- Map showing Baraundi (#558) in Khiron CD block
- Baraundi Location in Uttar Pradesh, India
- Coordinates: 26°18′06″N 80°54′01″E﻿ / ﻿26.301696°N 80.900317°E
- Country India: India
- State: Uttar Pradesh
- District: Raebareli

Area
- • Total: 2.013 km^{2} (0.777 sq mi)

Population (2011)
- • Total: 1,556
- • Density: 773.0/km^{2} (2,002/sq mi)

Languages
- • Official: Hindi
- Time zone: UTC+5:30 (IST)
- Vehicle registration: UP-35

= Baraundi =

Baraundi is a village in Khiron block of Rae Bareli district, Uttar Pradesh, India. It is located 23 km from Lalganj, the tehsil headquarters. As of 2011, it has a population of 1,556 people, in 270 households. It has one primary school and no healthcare facilities.

The 1961 census recorded Baraundi as comprising 4 hamlets, with a total population of 578 people (314 male and 264 female), in 103 households and 88 physical houses. The area of the village was given as 515 acres.

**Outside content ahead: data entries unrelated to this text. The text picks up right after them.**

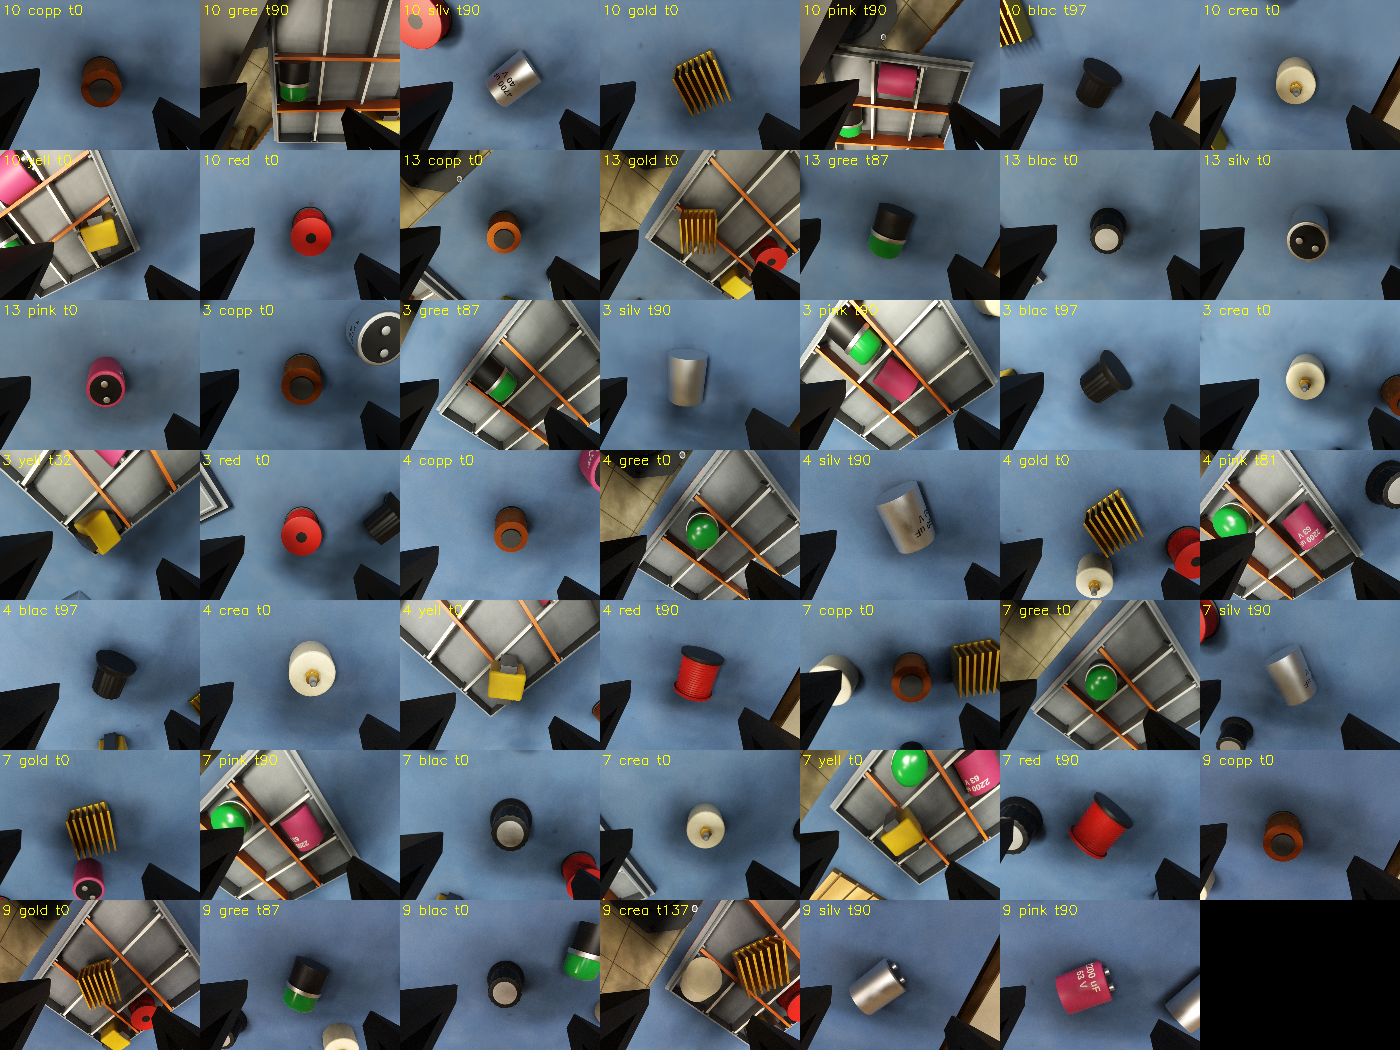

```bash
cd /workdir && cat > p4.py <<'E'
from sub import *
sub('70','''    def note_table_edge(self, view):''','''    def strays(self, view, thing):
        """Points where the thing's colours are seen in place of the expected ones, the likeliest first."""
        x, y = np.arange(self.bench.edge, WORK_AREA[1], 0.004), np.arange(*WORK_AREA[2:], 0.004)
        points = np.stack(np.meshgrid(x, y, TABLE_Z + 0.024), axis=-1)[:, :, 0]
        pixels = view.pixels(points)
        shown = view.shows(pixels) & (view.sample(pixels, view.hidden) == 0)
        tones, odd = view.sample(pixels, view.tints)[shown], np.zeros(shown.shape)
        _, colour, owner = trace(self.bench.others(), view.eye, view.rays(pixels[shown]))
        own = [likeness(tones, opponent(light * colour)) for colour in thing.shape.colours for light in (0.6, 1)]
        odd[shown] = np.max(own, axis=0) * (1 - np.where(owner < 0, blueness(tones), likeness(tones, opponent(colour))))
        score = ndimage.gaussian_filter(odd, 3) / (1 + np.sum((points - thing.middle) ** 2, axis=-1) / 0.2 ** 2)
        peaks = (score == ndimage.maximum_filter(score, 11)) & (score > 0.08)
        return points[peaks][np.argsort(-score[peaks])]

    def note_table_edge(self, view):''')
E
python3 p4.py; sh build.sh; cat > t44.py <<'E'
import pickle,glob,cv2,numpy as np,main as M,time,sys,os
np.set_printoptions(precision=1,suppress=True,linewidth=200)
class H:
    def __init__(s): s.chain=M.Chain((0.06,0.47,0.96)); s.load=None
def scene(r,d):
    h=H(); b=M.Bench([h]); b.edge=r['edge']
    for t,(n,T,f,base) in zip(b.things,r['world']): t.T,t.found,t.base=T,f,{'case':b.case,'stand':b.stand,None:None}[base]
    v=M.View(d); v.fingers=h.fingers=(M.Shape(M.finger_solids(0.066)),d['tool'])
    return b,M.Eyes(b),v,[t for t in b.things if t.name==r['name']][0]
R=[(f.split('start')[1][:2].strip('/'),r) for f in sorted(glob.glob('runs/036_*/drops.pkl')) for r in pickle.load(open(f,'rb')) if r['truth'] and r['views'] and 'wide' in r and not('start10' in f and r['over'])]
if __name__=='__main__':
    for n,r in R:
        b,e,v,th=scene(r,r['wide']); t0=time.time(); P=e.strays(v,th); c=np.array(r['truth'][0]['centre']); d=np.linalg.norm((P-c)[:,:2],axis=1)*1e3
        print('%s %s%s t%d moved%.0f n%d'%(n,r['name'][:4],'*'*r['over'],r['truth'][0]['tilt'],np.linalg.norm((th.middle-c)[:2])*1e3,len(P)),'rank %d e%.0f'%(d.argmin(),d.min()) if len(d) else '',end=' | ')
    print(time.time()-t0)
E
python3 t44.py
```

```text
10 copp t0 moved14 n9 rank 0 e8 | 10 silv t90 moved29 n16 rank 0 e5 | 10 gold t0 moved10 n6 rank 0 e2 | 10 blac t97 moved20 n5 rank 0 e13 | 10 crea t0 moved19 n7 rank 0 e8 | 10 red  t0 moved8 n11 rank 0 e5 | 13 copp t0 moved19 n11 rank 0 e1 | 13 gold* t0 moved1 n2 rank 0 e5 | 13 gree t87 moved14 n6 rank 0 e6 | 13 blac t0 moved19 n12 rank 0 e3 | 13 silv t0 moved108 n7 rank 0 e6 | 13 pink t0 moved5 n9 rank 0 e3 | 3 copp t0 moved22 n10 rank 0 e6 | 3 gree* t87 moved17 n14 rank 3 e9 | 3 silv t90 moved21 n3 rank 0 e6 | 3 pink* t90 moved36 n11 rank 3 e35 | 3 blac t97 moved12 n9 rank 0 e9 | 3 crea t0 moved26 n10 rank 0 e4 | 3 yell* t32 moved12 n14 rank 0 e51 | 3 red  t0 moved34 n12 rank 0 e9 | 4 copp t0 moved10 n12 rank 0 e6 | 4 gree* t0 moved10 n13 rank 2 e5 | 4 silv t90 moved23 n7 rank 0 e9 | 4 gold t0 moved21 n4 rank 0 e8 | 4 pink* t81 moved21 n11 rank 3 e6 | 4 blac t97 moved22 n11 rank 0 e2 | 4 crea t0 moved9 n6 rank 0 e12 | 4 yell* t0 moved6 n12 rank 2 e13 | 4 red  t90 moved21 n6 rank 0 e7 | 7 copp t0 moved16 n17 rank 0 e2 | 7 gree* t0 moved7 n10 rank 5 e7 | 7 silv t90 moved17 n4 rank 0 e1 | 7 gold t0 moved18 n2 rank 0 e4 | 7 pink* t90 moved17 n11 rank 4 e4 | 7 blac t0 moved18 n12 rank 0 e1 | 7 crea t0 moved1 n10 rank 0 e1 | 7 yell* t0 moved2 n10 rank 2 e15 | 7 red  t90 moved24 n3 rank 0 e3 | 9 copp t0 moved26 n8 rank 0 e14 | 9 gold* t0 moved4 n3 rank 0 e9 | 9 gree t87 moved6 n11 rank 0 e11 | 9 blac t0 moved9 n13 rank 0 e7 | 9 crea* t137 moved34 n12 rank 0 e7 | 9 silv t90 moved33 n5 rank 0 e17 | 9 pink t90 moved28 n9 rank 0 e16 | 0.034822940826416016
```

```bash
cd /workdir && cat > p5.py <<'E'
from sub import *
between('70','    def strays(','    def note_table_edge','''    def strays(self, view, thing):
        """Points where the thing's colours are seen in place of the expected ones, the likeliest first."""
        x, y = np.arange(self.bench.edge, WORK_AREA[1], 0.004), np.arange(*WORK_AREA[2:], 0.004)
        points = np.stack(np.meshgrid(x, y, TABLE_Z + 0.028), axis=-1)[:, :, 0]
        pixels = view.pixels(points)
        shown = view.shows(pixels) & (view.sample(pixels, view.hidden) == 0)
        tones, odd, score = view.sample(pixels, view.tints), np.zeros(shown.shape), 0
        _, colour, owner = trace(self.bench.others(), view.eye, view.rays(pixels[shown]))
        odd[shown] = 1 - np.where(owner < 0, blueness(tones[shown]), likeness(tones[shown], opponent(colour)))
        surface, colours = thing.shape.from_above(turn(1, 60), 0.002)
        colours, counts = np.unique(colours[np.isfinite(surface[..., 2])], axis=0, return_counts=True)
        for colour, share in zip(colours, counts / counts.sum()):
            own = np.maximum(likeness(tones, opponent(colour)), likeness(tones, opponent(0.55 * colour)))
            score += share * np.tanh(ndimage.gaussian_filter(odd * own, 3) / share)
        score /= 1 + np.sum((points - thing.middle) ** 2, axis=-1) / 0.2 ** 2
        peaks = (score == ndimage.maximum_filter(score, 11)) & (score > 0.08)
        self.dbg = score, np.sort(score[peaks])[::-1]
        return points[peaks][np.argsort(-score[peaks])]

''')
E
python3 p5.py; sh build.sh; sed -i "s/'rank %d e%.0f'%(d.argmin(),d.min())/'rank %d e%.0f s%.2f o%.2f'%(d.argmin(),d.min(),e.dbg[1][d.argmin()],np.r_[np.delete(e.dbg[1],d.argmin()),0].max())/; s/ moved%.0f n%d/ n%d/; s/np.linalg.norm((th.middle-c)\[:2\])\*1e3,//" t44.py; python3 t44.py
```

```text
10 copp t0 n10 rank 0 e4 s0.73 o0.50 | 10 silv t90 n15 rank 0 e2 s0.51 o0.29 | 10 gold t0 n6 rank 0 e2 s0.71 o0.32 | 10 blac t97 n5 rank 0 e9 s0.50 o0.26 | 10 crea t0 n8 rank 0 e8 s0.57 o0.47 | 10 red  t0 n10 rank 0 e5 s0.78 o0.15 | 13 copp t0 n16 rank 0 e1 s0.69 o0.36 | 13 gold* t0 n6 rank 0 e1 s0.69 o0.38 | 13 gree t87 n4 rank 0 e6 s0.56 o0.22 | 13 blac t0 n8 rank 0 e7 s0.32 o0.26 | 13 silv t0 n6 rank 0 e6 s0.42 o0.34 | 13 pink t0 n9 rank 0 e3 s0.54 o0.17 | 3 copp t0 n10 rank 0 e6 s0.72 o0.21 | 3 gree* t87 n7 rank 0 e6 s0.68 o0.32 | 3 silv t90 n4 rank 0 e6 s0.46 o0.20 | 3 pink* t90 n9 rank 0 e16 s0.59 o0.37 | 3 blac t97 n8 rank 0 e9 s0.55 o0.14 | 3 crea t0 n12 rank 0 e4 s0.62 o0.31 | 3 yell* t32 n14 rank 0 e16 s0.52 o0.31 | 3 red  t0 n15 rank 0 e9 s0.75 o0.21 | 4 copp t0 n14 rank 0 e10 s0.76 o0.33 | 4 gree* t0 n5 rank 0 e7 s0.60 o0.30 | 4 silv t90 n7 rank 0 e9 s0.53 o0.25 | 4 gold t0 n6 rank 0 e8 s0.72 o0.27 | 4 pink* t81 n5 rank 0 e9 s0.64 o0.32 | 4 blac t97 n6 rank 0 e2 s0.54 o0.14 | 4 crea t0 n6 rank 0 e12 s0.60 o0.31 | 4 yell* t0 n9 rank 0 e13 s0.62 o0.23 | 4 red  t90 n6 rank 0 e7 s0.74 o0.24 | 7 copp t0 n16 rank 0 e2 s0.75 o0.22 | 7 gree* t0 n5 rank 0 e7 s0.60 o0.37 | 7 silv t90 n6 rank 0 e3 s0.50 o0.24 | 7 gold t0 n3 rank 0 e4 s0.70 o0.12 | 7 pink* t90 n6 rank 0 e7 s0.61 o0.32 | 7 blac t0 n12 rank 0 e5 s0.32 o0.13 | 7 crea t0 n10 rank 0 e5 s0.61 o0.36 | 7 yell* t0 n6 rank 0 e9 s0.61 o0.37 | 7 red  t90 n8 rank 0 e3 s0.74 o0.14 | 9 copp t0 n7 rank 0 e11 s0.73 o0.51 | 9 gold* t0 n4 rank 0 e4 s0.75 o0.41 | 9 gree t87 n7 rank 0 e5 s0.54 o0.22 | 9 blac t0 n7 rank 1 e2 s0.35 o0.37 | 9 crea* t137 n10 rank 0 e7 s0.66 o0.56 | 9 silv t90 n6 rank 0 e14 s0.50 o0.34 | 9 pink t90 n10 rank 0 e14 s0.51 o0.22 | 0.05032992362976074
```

The 1981 census recorded Baraundi as having a population of 798 people, in 136 households, and having an area of 207.20 hectares. The main staple foods were given as wheat and rice.

== Archaeology ==
During an archaeological survey of Raebareli district in the late 1990s, archaeologists D. P. Tewari and Anoop Kumar Singh encountered various redware and brickbats at Baraundi, which they dated tentatively to the medieval period.